Revisiting Kon-Tiki

For some reason, book club choices have been reading books I have read before, mostly many years ago. It’s been interesting that some book I really loved in the past seem to have lost their charm, and others I struggled with before now reveal depths I hadn’t previously appreciated.. It’s made me inclined to reread more old favourites – how about this one? This is a blog I wrote  in April a couple of years ago:

Kon-Tiki was one of the first adult books I ever read, probably when I was about seven or eight; I was such an adventurous child, in my imagination and I was always reading books about real life adventures and wishing, wishing with every wish-bone, four-leafed clover, shooting star, that I would have an adventure.

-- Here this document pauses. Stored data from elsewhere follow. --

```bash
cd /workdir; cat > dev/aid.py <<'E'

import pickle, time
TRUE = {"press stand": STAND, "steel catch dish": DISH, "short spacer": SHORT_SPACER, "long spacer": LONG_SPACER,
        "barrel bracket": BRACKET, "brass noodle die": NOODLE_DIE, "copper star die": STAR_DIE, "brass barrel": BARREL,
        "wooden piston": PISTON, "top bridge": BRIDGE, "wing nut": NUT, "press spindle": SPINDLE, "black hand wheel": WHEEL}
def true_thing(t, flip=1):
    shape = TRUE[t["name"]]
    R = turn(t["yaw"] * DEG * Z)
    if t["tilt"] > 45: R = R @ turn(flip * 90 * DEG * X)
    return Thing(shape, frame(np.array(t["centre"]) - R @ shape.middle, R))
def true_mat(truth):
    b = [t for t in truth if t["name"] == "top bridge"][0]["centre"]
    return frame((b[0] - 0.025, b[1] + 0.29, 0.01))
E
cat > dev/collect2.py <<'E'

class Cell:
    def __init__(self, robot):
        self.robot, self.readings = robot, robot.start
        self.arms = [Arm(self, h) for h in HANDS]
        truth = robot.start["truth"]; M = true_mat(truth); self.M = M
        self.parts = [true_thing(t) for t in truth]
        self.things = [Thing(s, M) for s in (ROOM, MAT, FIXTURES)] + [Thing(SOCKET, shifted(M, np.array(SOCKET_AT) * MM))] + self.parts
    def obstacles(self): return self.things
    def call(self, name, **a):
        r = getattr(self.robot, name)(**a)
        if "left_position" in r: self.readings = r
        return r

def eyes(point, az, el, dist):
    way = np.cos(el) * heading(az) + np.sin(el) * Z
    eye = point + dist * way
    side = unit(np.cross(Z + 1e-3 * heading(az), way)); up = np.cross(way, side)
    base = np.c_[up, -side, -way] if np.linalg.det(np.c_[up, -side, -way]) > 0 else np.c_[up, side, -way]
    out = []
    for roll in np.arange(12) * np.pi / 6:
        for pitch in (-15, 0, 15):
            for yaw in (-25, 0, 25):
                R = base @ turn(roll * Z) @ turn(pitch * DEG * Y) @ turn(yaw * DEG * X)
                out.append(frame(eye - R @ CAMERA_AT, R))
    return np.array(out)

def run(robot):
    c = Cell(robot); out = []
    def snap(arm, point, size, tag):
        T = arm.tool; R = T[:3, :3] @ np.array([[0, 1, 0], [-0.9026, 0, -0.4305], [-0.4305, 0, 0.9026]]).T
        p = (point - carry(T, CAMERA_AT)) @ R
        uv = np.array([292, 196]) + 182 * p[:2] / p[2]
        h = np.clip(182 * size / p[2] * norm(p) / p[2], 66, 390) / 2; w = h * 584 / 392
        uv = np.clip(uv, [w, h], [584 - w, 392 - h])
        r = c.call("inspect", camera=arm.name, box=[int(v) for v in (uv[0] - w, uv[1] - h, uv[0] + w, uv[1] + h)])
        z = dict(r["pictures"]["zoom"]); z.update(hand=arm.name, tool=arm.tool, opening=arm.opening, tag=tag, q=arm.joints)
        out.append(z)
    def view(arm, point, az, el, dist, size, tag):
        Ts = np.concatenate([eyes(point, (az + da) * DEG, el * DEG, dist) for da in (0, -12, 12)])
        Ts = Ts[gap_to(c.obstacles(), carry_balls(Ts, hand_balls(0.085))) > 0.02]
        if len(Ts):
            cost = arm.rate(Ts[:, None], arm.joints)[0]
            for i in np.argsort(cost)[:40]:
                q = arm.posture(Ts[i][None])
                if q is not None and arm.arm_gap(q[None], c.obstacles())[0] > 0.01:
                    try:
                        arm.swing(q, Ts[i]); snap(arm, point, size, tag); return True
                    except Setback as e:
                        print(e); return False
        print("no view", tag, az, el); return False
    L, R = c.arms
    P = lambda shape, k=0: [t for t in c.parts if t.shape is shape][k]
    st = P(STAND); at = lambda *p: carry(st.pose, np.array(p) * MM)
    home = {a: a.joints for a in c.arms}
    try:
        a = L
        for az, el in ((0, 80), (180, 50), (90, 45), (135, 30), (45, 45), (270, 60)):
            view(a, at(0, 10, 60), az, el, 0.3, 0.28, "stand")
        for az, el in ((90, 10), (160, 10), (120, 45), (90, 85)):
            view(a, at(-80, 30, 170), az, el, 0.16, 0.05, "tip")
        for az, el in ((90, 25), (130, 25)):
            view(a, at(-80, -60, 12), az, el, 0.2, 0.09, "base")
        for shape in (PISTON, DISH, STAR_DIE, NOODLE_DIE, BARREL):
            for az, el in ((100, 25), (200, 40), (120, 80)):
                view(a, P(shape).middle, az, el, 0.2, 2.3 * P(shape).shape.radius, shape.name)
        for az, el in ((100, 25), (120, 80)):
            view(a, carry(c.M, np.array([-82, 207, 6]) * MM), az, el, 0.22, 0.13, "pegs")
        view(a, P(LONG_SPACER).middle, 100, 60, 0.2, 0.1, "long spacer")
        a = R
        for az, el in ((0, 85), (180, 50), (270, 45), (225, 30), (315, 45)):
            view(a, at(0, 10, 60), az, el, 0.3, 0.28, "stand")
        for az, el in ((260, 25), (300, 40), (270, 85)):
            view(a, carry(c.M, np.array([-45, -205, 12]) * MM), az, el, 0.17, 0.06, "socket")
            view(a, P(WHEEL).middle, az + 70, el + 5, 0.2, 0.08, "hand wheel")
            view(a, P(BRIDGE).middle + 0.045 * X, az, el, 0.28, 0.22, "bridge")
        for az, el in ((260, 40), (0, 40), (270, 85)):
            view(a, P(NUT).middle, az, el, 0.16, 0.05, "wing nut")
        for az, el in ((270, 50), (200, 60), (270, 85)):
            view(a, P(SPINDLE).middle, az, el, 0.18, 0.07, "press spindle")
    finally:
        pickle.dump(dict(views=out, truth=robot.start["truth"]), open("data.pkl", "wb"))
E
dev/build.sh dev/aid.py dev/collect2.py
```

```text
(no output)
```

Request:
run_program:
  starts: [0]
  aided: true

Kon-Tiki was written by Thor Heyerdahl, and as it is the centenary of his birth today, Google have its doodle of the day honouring him; the doodle is blue and white and shows some figures on a raft with a little hut on it and the mask from a Pacific island. The doodle was instantly recognisable to someone who knows of Heyerdahl’s expeditions.

Thor Heyerdahl was born a hundred years ago today, and as you may guess from his name he was Norwegian. He was a brilliant man, and although his first interest from being a child was zoology, he was renowned in many other areas too. During the war when Norway fell to the Germans, he fought in the Resistance. He had become fascinated by the Polynesian islands and people who he had studied himself while doing other course at university.

He became renowned for many things, but Kon-Tiki is maybe the one which most people would know. It was the name given to a raft he made to sail from Peru to the Easter Islands as he was convinced that in olden times people would have been able to and indeed often did sail across the ocean. He filmed his 1947 adventure, which started on the 28th April – it was actually towed away from Peruvian coastal waters because of the danger of other shipping, but after that the balsa wood raft sailed alone.  Although they came near other islands, they eventually beached on the Raroia atoll in the Tuamotu group. Kon-Tiki had travelled about 3,770 nautical miles (4,340 land mi)les) and had taken 101 days; their average speed was 1.5 knots.

It was an amazing feat, and Heyerdahl went on to make other voyages on other craft which I also followed and read about. However, it is Kon-Tiki, which most excited me as a child!